In fact, directly the essentially anti-Hellenic idea of the irrationals is introduced, the foundations of the idea of number as concrete and definite collapse. Thenceforward, the series of such numbers is no longer a visible row of increasing, discrete, numbers capable of plastic embodiment but a unidimensional continuum in which each “cut” (in Dedekind’s sense) represents a number. Such a number is already difficult to reconcile with Classical number, for the Classical mathematic knows only one number between 1 and 3, whereas for the Western the totality of such numbers is an infinite aggregate. But when we introduce further the imaginary (√-1 or i) and finally the complex numbers (general form a + bi), the linear continuum is broadened into the highly transcendent form of a number-body, i.e., the content of an aggregate of homogeneous elements in which a “cut” now stands for a number-surface containing an infinite aggregate of numbers of a lower “potency” (for instance, all the real numbers), and there remains not a trace of number in the Classical and popular sense. These number-surfaces, which since Cauchy and Riemann have played an important part in the theory of functions, are pure thought-pictures. Even positive irrational number (e.g., √2) could be conceived in a sort of negative fashion by Classical minds; they had, in fact, enough idea of it to ban it as ἄῤῥητος and ἄλογος. But expressions of the form x + yi lie beyond every possibility of comprehension by Classical thought, whereas it is on the extension of the mathematical laws over the whole region of the complex numbers, within which these laws remain operative, that we have built up the function theory which has at last exhibited the Western mathematic in all purity and unity. Not until that point was reached could this mathematic be unreservedly brought to bear in the parallel sphere of our dynamic Western physics; for the Classical mathematic was fitted precisely to its own stereometric world of individual objects and to static mechanics as developed from Leucippus to Archimedes.

The brilliant period of the Baroque mathematic—the counterpart of the Ionian—lies substantially in the 18th Century and extends from the decisive discoveries of Newton and Leibniz through Euler, Lagrange, Laplace and D’Alembert to Gauss. Once this immense creation found wings, its rise was miraculous. Men hardly dared believe their senses. The age of refined scepticism witnessed the emergence of one seemingly impossible truth after another.[^[67]] Regarding the theory of the differential coefficient, D’Alembert had to say: “Go forward, and faith will come to you.” Logic itself seemed to raise objections and to prove foundations fallacious. But the goal was reached.

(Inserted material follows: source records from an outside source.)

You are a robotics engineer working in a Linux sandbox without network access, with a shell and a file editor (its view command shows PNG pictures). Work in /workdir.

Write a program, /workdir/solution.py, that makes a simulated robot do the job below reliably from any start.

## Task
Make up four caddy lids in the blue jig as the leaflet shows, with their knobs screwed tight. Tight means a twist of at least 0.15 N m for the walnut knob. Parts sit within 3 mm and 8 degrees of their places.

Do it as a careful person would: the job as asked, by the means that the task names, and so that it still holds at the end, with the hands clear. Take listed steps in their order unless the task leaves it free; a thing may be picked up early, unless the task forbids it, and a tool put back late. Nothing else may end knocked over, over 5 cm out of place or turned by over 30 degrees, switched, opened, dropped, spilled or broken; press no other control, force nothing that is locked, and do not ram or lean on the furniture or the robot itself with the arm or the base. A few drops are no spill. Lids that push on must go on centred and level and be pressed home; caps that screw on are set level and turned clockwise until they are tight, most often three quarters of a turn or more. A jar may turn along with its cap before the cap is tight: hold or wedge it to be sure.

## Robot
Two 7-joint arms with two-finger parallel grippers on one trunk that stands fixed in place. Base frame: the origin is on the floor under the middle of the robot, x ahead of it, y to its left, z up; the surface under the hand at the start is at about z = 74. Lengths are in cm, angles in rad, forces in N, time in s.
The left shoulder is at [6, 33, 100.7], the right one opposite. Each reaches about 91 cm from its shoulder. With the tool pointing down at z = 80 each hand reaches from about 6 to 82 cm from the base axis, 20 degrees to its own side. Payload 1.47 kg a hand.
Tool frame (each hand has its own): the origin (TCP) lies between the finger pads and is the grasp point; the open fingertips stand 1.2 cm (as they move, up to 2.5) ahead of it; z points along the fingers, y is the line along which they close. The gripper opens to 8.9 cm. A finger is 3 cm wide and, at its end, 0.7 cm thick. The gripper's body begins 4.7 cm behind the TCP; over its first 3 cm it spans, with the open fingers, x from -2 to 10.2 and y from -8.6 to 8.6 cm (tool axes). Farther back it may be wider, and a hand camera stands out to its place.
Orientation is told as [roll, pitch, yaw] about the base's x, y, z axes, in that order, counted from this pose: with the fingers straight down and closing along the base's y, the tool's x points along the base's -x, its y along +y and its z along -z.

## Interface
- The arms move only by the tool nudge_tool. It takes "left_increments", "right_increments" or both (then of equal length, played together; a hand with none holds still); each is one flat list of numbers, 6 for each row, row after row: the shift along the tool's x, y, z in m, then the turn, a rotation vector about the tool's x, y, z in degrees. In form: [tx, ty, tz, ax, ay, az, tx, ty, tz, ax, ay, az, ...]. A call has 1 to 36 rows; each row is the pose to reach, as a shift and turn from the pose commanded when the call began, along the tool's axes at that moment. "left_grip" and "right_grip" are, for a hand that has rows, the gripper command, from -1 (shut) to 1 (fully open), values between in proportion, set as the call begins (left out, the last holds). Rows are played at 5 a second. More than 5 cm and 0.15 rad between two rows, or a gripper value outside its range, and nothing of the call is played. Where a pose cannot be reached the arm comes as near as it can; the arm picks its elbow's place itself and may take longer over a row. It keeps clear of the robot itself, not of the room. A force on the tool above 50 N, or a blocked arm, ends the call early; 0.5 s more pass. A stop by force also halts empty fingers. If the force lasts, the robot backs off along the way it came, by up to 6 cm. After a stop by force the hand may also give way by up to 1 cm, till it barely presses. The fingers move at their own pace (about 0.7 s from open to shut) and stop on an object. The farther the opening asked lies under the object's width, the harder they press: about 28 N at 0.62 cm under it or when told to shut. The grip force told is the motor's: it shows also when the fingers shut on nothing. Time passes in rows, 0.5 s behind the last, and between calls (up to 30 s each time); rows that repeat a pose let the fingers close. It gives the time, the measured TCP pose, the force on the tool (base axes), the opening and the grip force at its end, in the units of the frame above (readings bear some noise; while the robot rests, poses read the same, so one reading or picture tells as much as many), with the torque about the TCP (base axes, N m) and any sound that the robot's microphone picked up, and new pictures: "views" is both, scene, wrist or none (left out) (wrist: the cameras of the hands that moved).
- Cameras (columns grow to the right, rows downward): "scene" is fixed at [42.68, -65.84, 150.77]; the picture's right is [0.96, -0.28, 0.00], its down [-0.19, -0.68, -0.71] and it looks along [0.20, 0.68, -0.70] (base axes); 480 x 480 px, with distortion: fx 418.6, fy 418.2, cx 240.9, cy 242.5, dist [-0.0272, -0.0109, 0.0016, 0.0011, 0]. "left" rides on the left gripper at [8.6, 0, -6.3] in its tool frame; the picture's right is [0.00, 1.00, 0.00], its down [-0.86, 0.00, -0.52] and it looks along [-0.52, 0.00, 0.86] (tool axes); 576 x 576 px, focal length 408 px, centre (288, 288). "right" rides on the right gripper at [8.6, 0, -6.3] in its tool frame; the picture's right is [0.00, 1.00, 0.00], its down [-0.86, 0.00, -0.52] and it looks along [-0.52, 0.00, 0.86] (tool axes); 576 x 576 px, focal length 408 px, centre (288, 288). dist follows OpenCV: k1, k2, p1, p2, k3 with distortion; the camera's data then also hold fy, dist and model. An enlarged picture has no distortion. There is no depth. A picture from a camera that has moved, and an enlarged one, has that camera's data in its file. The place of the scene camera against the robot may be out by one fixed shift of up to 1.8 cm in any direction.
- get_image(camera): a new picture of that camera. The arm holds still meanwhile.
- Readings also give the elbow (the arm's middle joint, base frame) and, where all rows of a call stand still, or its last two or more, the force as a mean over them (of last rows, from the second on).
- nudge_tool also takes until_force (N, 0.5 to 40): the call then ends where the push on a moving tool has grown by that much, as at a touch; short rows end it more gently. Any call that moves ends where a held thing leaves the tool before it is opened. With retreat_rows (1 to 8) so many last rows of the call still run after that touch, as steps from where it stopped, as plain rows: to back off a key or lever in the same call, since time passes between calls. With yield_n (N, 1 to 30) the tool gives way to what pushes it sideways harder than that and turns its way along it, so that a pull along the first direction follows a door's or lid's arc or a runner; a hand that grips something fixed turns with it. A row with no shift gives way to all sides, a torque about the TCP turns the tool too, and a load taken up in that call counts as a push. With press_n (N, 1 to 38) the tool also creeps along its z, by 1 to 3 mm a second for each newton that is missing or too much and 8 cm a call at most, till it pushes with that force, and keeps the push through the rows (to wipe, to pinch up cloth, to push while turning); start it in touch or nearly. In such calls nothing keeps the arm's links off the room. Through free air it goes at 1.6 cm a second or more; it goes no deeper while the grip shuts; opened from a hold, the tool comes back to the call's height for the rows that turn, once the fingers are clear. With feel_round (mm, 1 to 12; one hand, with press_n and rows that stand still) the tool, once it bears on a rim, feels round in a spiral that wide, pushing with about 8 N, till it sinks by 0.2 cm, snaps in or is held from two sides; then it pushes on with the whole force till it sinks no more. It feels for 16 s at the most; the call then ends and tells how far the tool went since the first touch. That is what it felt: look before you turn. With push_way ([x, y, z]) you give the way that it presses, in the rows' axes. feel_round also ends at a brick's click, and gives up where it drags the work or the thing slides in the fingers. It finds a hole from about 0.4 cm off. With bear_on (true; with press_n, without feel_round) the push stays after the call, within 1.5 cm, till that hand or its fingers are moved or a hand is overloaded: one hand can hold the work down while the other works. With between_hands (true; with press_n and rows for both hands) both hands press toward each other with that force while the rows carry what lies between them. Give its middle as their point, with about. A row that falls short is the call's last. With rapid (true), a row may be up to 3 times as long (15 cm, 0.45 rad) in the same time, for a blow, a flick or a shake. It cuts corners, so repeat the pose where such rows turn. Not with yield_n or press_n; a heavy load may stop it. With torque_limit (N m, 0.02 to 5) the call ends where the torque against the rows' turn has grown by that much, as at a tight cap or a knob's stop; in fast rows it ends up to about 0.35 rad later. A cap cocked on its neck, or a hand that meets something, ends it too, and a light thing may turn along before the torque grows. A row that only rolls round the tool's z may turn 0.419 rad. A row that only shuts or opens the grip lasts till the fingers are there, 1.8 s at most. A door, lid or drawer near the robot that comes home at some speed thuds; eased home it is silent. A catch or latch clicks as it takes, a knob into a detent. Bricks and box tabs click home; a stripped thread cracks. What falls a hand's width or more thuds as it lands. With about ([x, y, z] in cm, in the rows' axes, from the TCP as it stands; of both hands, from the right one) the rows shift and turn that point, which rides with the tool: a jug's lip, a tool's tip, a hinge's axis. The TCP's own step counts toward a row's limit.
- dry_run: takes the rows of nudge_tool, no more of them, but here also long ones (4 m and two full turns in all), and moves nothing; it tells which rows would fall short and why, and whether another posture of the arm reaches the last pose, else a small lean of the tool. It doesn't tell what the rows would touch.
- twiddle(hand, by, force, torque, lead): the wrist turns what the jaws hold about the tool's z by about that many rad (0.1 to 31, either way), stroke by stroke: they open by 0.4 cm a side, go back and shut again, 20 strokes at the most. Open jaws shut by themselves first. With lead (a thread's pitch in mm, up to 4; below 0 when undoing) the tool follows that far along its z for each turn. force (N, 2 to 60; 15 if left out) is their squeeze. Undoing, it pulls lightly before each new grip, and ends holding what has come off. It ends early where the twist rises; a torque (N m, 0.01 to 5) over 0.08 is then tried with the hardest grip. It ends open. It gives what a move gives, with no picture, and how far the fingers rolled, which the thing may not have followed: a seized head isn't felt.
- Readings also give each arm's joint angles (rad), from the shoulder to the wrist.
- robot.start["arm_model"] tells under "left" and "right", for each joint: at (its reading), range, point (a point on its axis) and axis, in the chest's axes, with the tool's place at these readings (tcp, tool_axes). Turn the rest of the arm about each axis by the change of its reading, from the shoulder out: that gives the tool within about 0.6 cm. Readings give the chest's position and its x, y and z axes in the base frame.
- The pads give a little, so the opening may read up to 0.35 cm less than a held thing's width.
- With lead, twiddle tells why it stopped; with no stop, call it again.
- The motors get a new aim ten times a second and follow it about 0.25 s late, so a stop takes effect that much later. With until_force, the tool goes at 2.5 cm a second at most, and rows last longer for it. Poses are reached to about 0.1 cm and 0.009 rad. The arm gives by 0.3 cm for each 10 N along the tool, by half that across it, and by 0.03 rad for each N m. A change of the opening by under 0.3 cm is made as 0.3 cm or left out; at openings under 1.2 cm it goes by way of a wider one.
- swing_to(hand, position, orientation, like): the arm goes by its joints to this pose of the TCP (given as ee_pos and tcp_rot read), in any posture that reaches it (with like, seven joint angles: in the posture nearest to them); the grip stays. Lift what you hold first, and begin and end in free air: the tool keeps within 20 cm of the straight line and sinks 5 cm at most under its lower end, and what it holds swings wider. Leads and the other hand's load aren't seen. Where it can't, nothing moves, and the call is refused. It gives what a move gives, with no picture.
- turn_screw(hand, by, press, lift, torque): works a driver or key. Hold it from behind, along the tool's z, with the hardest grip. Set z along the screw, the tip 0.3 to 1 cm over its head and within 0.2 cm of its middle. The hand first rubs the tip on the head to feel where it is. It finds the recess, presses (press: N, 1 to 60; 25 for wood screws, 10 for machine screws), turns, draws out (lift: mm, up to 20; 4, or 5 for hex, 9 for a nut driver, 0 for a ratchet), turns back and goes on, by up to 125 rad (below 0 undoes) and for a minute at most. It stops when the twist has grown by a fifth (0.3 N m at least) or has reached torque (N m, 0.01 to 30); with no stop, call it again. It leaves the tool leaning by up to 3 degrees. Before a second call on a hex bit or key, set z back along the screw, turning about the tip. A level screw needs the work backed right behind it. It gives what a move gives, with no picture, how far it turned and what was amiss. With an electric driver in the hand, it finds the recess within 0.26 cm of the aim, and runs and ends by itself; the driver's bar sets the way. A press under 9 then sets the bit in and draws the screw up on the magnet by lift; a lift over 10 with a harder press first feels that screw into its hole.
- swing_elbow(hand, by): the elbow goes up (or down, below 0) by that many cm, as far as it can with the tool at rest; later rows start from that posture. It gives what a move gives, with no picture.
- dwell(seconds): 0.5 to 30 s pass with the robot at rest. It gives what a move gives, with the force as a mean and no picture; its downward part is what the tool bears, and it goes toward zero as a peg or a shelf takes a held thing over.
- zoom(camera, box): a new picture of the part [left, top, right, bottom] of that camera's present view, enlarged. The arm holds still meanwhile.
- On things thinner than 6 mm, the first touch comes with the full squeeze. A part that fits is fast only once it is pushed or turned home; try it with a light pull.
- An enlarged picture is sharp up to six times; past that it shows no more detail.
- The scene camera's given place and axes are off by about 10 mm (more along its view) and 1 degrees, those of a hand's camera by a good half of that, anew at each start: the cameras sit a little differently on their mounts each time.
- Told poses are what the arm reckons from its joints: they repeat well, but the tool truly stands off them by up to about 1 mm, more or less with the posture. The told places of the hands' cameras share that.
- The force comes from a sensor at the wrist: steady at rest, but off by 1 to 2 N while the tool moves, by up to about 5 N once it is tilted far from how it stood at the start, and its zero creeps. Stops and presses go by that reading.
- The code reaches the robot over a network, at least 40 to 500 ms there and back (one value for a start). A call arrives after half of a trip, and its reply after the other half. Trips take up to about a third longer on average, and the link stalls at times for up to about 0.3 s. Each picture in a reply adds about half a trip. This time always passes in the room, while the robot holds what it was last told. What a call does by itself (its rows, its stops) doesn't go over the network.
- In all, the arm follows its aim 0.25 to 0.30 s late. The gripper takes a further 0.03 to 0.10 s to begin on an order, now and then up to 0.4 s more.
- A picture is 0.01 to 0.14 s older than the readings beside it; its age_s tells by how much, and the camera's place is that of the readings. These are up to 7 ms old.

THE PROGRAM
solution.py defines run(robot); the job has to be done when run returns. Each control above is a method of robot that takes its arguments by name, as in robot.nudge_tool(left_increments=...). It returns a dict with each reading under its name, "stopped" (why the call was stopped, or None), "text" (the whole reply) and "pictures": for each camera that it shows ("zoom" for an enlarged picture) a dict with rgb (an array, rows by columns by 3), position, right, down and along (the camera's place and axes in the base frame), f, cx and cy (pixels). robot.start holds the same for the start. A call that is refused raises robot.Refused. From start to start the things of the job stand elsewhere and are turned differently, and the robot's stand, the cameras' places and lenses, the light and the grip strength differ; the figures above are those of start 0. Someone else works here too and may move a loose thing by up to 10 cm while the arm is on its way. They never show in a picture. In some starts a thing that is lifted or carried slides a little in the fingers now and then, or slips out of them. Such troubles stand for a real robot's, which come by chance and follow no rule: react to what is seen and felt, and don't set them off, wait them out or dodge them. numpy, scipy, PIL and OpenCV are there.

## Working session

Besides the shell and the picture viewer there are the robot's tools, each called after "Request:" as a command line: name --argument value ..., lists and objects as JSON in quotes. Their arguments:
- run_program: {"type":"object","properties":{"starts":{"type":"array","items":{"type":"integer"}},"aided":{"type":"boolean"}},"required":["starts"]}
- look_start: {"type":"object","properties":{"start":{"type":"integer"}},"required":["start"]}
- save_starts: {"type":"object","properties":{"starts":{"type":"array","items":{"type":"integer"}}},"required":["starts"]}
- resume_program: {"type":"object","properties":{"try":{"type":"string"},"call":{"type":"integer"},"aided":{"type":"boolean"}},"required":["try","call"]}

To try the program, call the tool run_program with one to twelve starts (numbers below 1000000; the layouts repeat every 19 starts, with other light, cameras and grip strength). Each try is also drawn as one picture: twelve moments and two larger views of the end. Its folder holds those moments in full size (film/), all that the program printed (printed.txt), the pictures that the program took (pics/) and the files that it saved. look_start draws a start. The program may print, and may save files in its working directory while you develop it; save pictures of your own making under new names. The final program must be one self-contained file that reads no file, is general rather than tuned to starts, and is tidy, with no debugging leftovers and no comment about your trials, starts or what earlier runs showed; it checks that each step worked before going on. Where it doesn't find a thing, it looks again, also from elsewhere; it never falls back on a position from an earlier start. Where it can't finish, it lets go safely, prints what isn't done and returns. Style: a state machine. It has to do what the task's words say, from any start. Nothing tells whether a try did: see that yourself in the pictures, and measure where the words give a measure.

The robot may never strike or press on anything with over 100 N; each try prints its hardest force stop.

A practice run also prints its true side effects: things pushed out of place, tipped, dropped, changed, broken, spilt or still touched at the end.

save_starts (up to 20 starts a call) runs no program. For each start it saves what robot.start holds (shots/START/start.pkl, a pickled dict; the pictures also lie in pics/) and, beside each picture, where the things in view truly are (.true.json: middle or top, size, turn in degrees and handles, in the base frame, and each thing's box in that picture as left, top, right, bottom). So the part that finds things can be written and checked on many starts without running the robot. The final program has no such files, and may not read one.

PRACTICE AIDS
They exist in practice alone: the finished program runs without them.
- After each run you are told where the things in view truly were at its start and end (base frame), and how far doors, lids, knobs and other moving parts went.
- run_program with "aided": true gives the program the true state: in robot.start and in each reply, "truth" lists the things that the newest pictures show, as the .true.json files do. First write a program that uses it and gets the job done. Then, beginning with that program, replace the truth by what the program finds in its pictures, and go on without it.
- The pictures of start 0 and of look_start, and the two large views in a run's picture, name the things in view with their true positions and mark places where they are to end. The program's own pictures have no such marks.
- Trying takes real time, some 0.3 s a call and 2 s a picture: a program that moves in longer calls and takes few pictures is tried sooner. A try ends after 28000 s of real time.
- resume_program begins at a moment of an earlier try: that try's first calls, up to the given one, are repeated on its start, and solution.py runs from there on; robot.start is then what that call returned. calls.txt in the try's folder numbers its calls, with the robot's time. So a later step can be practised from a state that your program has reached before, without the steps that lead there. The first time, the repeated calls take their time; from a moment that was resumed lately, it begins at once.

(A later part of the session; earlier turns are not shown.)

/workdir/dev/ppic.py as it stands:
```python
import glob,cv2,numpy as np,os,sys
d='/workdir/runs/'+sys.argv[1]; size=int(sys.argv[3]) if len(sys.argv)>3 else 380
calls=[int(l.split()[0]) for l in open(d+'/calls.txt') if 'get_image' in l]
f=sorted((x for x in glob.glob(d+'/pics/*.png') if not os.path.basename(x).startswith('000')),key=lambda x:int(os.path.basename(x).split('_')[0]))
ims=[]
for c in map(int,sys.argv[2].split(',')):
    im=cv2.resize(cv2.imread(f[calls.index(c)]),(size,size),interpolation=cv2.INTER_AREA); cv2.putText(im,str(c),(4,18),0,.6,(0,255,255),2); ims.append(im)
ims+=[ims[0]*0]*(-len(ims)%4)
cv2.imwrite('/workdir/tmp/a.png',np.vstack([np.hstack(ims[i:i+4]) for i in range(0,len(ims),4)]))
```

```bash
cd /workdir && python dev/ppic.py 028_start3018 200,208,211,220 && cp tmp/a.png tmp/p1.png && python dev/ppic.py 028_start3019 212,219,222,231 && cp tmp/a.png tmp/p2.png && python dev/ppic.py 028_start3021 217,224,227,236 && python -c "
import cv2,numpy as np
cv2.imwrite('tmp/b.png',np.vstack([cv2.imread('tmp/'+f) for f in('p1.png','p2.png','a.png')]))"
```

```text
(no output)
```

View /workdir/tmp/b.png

This century was a very carnival of abstract and immaterial thinking, in which the great masters of analysis and, with them, Bach, Gluck, Haydn and Mozart—a small group of rare and deep intellects—revelled in the most refined discoveries and speculations, from which Goethe and Kant remained aloof; and in point of content it is exactly paralleled by the ripest century of the Ionic, the century of Eudoxus and Archytas (440-350) and, we may add, of Phidias, Polycletus, Alcamenes and the Acropolis buildings—in which the form-world of Classical mathematic and sculpture displayed the whole fullness of its possibilities, and so ended.

And now for the first time it is possible to comprehend in full the elemental opposition of the Classical and the Western souls. In the whole panorama of history, innumerable and intense as historical relations are, we find no two things so fundamentally alien to one another as these. And it is because extremes meet—because it may be there is some deep common origin behind their divergence—that we find in the Western Faustian soul this yearning effort towards the Apollinian ideal, the only alien ideal which we have loved and, for its power of intensely living in the pure sensuous present, have envied.